Members of the Academic and Student Affairs Committee gathered Thursday morning to discuss updates on the recent civic literacy survey given out to Boiler Gold Rush students as well as the BoilerConnect platform and both current and projected student enrollment growth.
The surveys were distributed to 7,926 email addresses, and about 36% of those students responded. Only 26.7% of those answers, or 2,114 responses, were accepted for analysis, according to trustee Cheryl Cooky.
The results show that incoming Purdue students appear to have greater civic knowledge than the general United States population. Additionally, the freshman class seems to display more civic knowledge than other college graduates in Indiana, according to Cooky.
The survey was comprised of two instruments used in previous studies. Twenty questions were taken from the Woodrow Wilson Foundation’s national survey and eight questions from the American National Election Studies.
Cooky said the civic literacy working group will next refine the survey, have the pilot survey given out in political science courses and present it to the University Senate’s Education Policy Committee by either the end of the fall semester or in early January 2020.
Trustee Vanessa Castagna had concerns about the survey.
“I’m not quite understanding why we’re modifying this tool,” Castagna said via phone, “and then, how does that tool get credibility? We’ve had that trouble before on surveys.”
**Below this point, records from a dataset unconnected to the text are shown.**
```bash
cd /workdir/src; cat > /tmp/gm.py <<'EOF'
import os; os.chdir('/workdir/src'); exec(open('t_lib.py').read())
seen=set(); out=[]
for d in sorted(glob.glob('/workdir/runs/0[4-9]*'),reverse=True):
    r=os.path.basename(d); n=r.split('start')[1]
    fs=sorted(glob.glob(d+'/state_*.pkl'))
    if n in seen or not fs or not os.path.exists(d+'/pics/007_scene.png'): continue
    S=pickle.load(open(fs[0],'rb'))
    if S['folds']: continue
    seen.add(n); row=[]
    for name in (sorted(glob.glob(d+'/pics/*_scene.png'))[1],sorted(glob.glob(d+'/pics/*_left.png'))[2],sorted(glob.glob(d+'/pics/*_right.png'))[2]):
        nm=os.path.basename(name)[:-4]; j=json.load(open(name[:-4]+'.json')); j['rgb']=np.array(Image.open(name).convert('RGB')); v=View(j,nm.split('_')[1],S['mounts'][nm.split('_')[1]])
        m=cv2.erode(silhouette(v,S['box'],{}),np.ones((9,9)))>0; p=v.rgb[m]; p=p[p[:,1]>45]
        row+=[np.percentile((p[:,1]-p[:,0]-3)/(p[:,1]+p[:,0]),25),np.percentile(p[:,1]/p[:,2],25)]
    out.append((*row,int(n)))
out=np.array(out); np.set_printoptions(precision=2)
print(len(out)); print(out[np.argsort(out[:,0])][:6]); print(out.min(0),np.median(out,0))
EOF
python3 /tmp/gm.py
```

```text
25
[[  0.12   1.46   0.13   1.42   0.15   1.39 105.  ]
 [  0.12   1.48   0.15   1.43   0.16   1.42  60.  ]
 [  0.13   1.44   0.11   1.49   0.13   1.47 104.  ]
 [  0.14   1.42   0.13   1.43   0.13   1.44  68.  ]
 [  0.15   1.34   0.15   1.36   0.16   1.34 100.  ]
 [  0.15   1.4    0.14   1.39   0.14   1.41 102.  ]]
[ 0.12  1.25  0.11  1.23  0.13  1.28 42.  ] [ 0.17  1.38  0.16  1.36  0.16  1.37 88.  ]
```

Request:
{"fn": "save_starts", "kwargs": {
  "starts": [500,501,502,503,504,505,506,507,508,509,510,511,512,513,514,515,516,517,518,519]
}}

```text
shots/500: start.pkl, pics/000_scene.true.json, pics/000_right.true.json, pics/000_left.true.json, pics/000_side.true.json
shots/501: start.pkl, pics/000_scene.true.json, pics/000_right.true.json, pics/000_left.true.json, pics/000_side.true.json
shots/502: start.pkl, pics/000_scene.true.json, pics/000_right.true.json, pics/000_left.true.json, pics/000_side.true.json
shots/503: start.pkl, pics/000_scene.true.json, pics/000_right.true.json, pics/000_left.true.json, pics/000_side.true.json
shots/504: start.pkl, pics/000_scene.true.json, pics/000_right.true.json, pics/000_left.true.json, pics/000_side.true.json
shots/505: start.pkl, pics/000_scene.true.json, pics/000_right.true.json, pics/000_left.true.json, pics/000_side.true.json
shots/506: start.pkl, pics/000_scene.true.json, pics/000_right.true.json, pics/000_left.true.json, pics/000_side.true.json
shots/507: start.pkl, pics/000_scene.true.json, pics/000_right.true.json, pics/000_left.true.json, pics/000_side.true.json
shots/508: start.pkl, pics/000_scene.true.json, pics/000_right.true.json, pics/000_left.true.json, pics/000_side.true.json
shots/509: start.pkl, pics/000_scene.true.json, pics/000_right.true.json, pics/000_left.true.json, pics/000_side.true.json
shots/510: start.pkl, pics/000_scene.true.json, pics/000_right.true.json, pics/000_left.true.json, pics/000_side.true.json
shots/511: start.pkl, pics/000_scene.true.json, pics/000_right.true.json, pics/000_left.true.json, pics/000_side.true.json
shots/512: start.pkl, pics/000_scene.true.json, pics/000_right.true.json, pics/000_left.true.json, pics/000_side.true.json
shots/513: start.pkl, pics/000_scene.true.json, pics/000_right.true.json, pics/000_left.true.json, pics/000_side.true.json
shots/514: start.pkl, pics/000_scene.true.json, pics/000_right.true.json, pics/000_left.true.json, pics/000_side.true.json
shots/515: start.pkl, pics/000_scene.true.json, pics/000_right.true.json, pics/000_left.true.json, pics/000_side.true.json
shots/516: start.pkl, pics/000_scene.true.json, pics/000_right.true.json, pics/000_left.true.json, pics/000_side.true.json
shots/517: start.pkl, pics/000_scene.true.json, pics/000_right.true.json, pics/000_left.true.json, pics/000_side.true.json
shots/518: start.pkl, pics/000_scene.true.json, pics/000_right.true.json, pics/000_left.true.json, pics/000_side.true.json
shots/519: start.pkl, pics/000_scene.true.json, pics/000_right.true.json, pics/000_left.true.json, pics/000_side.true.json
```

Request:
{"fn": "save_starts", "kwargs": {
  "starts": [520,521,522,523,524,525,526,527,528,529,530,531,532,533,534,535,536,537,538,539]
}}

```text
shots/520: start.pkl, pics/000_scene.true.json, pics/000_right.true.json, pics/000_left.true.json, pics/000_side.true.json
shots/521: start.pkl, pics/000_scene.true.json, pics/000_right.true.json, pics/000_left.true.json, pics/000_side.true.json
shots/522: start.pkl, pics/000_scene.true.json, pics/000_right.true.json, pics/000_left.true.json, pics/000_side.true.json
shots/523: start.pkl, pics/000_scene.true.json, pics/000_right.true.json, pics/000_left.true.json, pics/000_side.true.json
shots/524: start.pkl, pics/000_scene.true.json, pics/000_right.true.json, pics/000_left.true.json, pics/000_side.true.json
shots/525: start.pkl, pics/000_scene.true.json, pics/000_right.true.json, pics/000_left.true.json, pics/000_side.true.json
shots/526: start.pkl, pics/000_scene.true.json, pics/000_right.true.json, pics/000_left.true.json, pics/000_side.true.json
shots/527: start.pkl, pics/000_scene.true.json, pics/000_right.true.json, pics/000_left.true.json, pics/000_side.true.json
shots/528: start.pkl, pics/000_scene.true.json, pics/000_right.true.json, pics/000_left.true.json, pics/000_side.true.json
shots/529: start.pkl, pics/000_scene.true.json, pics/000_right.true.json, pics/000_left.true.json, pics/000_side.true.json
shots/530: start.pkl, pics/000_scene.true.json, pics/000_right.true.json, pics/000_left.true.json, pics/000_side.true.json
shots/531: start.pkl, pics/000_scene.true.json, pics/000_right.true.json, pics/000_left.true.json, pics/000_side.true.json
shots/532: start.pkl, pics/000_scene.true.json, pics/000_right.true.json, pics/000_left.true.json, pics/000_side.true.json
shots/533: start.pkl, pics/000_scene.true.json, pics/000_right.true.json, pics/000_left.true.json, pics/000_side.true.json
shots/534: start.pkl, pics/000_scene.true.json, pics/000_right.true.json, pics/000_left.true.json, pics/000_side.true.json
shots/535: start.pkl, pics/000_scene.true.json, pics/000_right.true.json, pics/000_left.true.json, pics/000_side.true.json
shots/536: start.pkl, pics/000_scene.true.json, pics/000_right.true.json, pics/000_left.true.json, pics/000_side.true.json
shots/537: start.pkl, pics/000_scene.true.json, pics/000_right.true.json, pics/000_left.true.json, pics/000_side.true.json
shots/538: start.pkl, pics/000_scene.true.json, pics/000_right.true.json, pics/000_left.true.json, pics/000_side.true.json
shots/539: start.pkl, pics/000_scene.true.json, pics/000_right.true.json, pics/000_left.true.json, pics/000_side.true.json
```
Cooky said civic literacy plans are only at phase one and were intended to be modified, and eventually, the University could potentially develop its own survey instrument.
“We always envisioned the BGR survey as a starting point or phase one, as opposed to (thinking) this is a done deal,” Cooky said.
Possible plans for increasing civic literacy knowledge would be implementing a course requirement, creating an exam that students can take multiple times to pass, completing self-directed modules or taking a Cornerstone course.
BoilerConnect is an online platform that combines analytics with communication and workflow tools used by academic advisors, student success program staff and other faculty members, according to the Purdue BoilerConnect webpage.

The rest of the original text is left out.